With modern reproductive science, women can now preserve their fertility to plan motherhood at their preferred time. This involves storing eggs, embryos, or ovarian tissue in controlled laboratory conditions for future use, offering flexibility and control over reproductive choices.
Fertility preservation is especially important for women facing medical treatments like chemotherapy or radiotherapy, which can harm ovarian function. By preserving eggs, embryos, or ovarian tissue beforehand, women can pursue pregnancy later through IVF or natural conception with preserved tissue.
Egg freezing involves hormonal stimulation over 10–12 days to produce multiple mature eggs. Retrieved eggs are frozen and stored in liquid nitrogen, ready for future fertilization when the woman chooses to conceive.
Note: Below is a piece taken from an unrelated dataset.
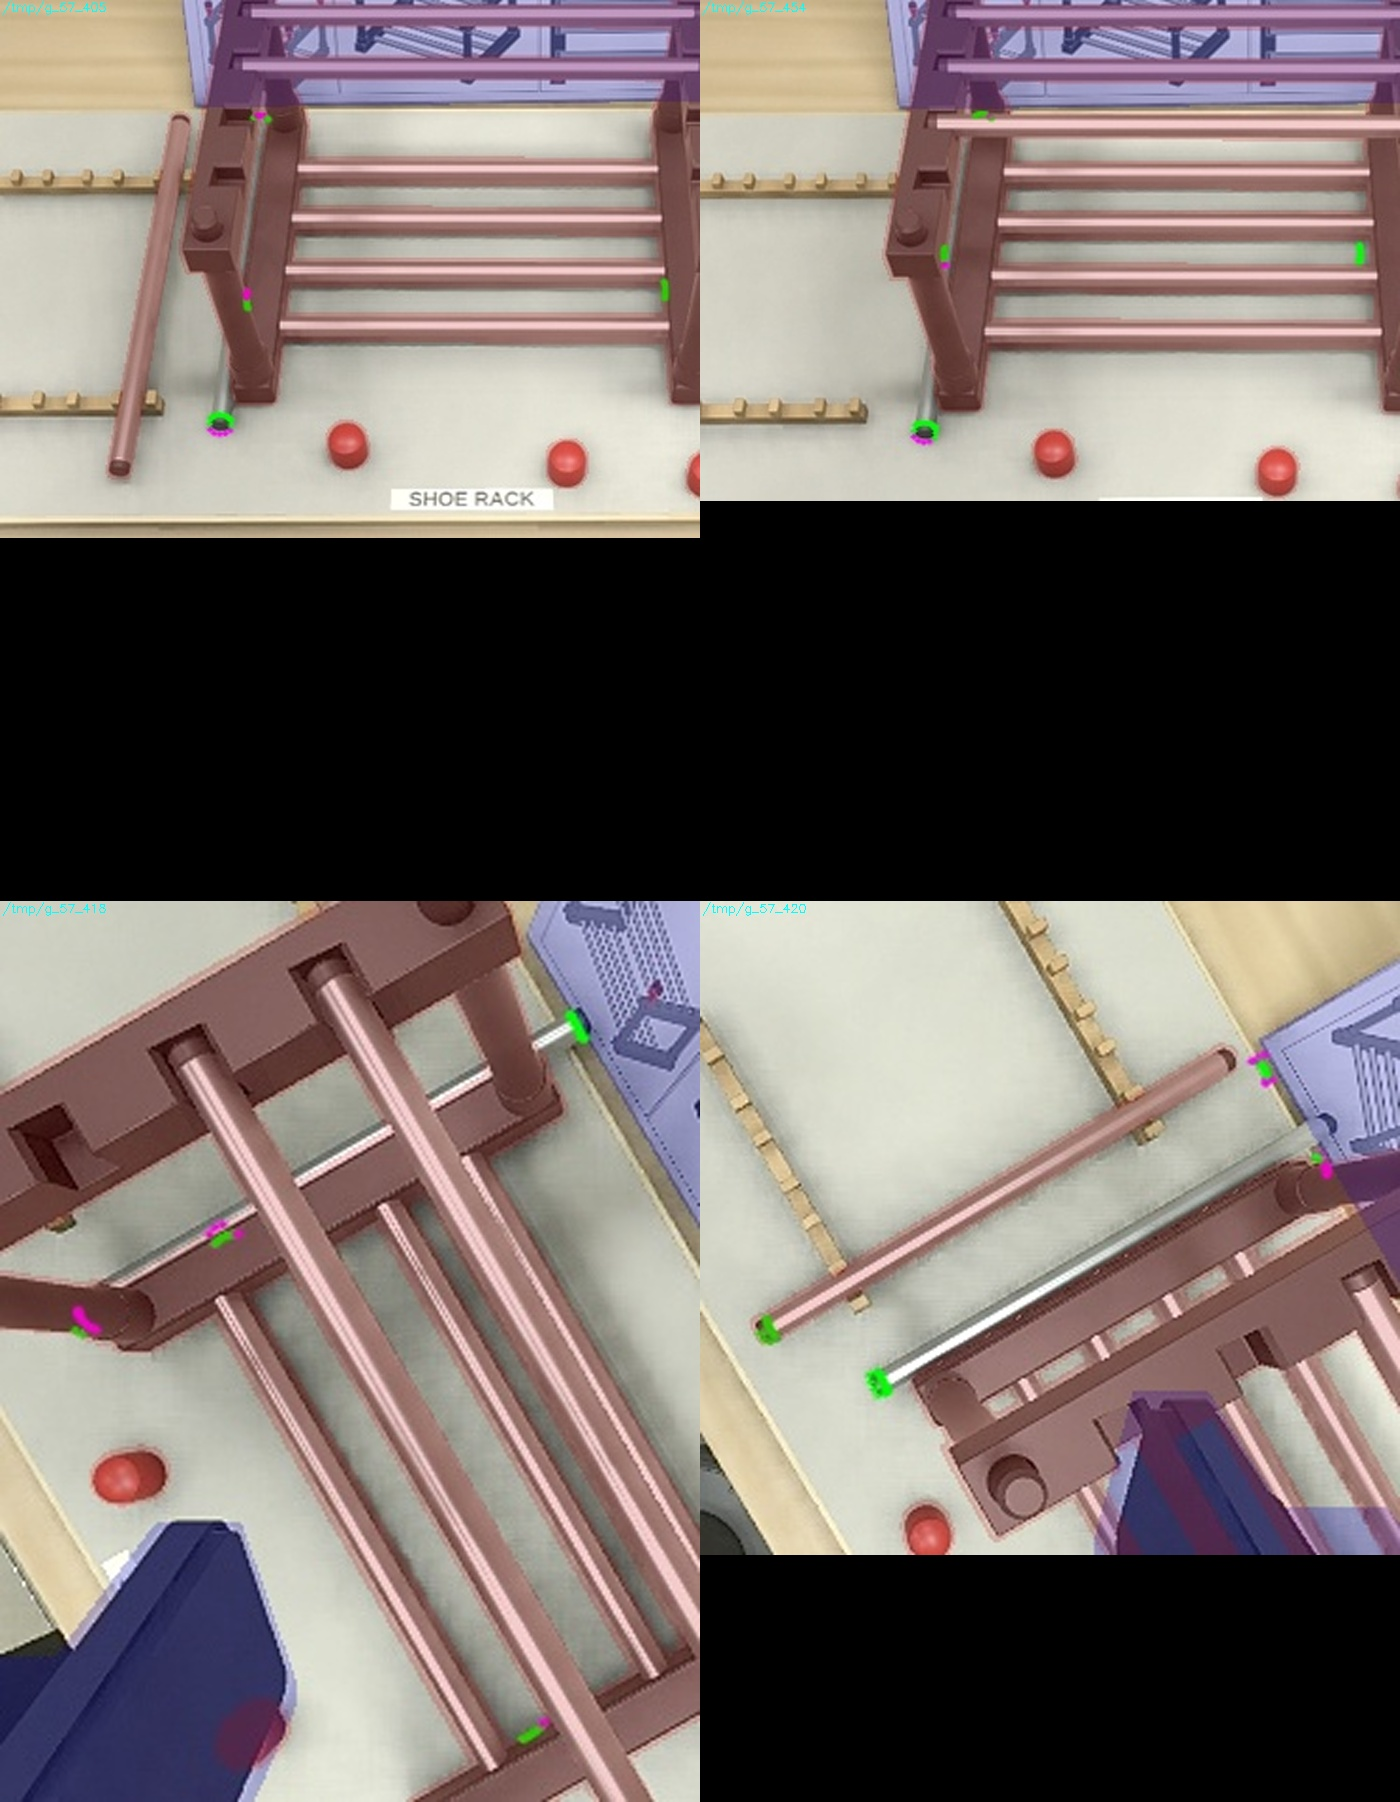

Mature eggs are fertilized with a partner’s sperm via IVF to create embryos. These embryos are then frozen and stored for future transfer into the uterus when the couple is ready for pregnancy.
Small samples of ovarian tissue are harvested and preserved in liquid nitrogen. When reimplanted, usually within nine months, the tissue may resume hormone production and follicle development, potentially allowing natural conception. This technique is still considered experimental.
Frozen eggs and embryos are stored under strict quality-controlled conditions. Cellular activity is nearly halted during freezing, ensuring safety and integrity. These stored samples are reserved exclusively for future reproductive use and are not used for research.
Preserved eggs are thawed and fertilized through IVF, then transferred into the uterus for implantation. Frozen embryos can be directly implanted. For ovarian tissue preservation, reimplanted tissue may resume ovulation, enabling natural conception or assisted methods like IUI. Pregnancies proceed like natural conception with routine obstetric care.